成績はクラス最下位、「おまえはダメだ」と言われ続けた
「小学校でも中学校でも、常に先生から『おまえはダメだ』と言われていました」。前島さんは子ども時代をそう振り返る。「周りからダメだと言われ続けると、自分でもそうなんだと思ってしまうんですよね。『やってもどうせダメだろう』と。決して勉強嫌いで怠けていたわけでも、遊んでばかりいたわけでもありませんでしたが、どこから手を付ければいいか分からないから、成績は常にクラス最下位でした」
一方で、後の医学部挑戦につながる一面も。「自分が一度これはと思ったことに対しては、ためらいなく行動するんです。私が小学生の頃はピンクレディーや山口百恵が大人気だったのですが、自分ももしかしたらと思って、住んでいた島根から新人歌手のオーディションに応募したんですよ。歌なんてめちゃくちゃへたなのにね。卒業文集には将来の夢は歌手か医者と書いていました」
ここで「医者」が登場するのは、5歳のときの体験が関係している。「うちは両親が共働きで、子守をしてくれていた近所のおばあさんに連れられてお祭りに行ったんですね。そこで金魚を買ってもらったのですが、サーカス小屋みたいなところへ立ち寄っているときに袋からパーンと飛び出してしまった。私はその場から動けず、地面で苦しそうに跳ねている様子がとてもショックでした。そのときから、命を救いたい、困っている人を助けたいと思うようになりました」
関心があったとはいえ、学校での成績を考えれば医師が具体的な進路の目標となることはなかった。県内の高校を卒業した後は東京の短大に進学し、そのまま東京で働き始めたが、前島さんはやがて「自分をもう一度立て直したい」と思い始める。「幼いときから両親は不仲で、商売をやっている母にはあまり構ってもらえなかった。寂しさやストレスから繰り返し髪の毛を抜いてしまう抜毛症になったり、摂食障害になったりしたこともありました。不安定な気持ちを大人になっても抱えたままで、どこかで切り替えて前に進まなくてはと思いました」
大学に入って前向きに出直すも、待っていた挫折
島根に戻った前島さんは26歳のときにAO入試で島根大学に入学。自身の経験から心の問題に興味を持ち、臨床心理士を目指すことにした。薬種商販売業(現在の登録販売者)の資格を取って、母親が経営していた薬局の1店舗を任され、昼間は大学に通い、夜は薬局で働いた。

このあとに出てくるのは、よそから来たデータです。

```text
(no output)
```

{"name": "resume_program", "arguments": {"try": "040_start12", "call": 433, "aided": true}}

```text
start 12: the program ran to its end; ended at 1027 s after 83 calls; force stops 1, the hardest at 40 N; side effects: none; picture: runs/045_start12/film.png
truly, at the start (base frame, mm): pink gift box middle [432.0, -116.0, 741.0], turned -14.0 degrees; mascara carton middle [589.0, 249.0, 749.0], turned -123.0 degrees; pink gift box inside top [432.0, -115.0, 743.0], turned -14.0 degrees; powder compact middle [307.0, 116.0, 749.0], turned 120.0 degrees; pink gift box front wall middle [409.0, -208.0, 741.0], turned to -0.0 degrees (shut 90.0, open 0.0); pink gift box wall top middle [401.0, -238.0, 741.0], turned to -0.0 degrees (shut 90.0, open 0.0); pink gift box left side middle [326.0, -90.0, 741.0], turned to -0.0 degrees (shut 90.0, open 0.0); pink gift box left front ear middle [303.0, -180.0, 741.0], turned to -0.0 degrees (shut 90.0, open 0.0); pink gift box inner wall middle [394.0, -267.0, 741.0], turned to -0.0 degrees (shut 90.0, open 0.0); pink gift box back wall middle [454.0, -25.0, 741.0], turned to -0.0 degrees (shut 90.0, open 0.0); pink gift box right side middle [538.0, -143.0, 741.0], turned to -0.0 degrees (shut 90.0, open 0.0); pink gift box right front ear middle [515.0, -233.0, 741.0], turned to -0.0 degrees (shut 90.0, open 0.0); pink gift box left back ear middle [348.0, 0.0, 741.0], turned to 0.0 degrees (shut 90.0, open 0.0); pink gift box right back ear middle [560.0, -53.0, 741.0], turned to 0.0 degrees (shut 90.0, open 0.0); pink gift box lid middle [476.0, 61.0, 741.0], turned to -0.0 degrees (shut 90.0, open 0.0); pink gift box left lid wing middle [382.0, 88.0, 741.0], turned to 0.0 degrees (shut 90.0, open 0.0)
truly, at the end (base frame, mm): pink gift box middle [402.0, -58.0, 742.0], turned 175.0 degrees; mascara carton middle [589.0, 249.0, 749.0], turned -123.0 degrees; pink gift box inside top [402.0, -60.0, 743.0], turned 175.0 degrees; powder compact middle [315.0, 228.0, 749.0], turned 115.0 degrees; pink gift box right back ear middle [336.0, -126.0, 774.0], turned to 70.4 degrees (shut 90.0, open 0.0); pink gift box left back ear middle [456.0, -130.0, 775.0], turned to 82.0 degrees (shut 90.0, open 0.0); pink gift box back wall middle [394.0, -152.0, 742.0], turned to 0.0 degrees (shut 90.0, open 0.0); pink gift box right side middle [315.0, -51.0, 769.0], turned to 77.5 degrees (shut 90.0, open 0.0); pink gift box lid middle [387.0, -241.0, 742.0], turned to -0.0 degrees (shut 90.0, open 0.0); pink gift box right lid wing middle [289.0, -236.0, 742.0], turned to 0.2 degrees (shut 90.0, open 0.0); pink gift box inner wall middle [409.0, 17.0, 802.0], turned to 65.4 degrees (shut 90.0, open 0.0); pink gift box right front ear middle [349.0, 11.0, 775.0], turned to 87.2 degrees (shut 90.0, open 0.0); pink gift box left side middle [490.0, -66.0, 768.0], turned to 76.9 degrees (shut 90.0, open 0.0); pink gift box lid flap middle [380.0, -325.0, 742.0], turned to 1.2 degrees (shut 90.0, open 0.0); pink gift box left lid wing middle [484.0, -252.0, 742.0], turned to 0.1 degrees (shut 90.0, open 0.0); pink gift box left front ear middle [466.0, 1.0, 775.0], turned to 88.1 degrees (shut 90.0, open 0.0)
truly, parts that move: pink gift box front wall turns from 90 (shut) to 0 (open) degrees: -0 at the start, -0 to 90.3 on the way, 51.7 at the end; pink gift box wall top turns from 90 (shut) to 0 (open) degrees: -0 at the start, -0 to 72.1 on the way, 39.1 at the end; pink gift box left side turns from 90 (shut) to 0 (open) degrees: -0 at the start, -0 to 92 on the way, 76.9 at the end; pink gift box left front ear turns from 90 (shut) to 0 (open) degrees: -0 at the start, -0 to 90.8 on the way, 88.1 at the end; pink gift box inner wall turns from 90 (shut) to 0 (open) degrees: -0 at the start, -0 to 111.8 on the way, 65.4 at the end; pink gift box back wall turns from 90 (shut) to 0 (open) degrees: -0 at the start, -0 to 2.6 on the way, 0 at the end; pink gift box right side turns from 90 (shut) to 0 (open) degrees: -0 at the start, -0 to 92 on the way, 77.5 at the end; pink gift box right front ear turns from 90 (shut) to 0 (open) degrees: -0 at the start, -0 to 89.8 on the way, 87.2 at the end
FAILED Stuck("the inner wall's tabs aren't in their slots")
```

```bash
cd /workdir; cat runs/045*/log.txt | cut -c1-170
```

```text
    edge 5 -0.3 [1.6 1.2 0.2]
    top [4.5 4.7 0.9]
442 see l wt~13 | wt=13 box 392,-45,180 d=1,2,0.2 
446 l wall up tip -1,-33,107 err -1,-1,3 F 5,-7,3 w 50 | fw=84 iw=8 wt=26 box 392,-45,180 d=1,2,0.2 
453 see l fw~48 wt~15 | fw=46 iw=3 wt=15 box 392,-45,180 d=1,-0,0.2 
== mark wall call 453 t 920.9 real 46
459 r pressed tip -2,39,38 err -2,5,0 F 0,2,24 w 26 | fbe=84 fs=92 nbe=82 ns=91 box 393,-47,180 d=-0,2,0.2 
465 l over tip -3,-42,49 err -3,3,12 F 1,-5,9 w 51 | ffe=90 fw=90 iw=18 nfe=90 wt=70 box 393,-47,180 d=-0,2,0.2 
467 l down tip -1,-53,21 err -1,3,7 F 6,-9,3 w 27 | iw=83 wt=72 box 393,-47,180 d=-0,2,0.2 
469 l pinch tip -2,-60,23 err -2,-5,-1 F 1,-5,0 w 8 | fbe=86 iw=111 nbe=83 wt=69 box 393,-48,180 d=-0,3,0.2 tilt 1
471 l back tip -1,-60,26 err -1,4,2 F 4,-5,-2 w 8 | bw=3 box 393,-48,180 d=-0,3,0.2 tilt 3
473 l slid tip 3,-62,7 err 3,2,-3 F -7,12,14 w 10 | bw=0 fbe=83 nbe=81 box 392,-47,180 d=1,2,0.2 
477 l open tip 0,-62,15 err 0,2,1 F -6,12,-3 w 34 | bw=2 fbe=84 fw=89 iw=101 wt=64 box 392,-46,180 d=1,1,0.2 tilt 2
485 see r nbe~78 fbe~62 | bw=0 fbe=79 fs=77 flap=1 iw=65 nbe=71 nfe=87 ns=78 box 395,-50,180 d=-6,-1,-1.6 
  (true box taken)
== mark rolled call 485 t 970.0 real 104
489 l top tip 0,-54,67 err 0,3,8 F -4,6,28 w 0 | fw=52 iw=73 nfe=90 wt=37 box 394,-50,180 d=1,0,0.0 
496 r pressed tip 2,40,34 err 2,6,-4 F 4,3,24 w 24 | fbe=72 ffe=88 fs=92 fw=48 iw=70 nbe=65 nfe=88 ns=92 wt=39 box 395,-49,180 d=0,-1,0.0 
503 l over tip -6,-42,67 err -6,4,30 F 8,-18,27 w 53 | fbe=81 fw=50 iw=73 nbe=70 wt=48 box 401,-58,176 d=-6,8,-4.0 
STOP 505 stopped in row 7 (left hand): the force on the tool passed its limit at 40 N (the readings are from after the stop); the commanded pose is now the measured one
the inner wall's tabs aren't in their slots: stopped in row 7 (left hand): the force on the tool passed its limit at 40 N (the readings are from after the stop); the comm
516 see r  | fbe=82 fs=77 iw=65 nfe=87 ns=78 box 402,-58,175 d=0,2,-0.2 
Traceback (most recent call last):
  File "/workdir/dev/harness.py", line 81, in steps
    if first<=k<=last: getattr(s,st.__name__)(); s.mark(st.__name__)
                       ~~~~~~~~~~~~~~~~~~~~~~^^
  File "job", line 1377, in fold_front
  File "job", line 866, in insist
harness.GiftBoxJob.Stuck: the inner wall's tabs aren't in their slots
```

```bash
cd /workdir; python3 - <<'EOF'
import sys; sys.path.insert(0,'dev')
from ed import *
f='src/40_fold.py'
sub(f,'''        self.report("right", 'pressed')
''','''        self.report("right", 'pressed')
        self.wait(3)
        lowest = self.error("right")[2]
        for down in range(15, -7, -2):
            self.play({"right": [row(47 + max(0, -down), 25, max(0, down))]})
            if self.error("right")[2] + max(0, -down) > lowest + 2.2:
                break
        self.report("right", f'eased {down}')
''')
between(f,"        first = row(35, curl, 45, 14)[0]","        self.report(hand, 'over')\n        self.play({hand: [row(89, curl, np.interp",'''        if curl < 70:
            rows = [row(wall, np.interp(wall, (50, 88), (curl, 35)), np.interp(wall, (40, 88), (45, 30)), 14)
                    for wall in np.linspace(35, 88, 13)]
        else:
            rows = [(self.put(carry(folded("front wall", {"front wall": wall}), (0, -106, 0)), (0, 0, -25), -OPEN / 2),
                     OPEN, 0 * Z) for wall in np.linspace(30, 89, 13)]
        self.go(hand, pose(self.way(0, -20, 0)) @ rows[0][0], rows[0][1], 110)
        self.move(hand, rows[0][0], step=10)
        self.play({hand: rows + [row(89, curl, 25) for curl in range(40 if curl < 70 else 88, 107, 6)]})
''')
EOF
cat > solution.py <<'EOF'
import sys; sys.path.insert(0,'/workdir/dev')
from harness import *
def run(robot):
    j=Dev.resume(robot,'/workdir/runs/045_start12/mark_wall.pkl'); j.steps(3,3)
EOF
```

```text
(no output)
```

興味を持って取り組む勉強は楽しく、在学中からアルコール依存症や摂食障害などを抱えた人たちに集まってもらうセルフミーティングの会を開くなど、意欲的に活動していた。だがある時期、会の参加者の中で家出やリストカットといったトラブルが続き、あなたのせいだと責められてしまう。「運営の仕方が未熟だったのかもしれませんが、医師でもない立場で生死に関わる問題の責任を求められるのがつらく、自分には無理だなと思いました」
大学は卒業したものの、臨床心理士は断念。この先何をすべきか悩む中で、「カウンセリングではなく、きちんと医学を学びたい」という思いがぼんやり脳裏に浮かび始める。そんなときに直面したのが、父親の自死だった。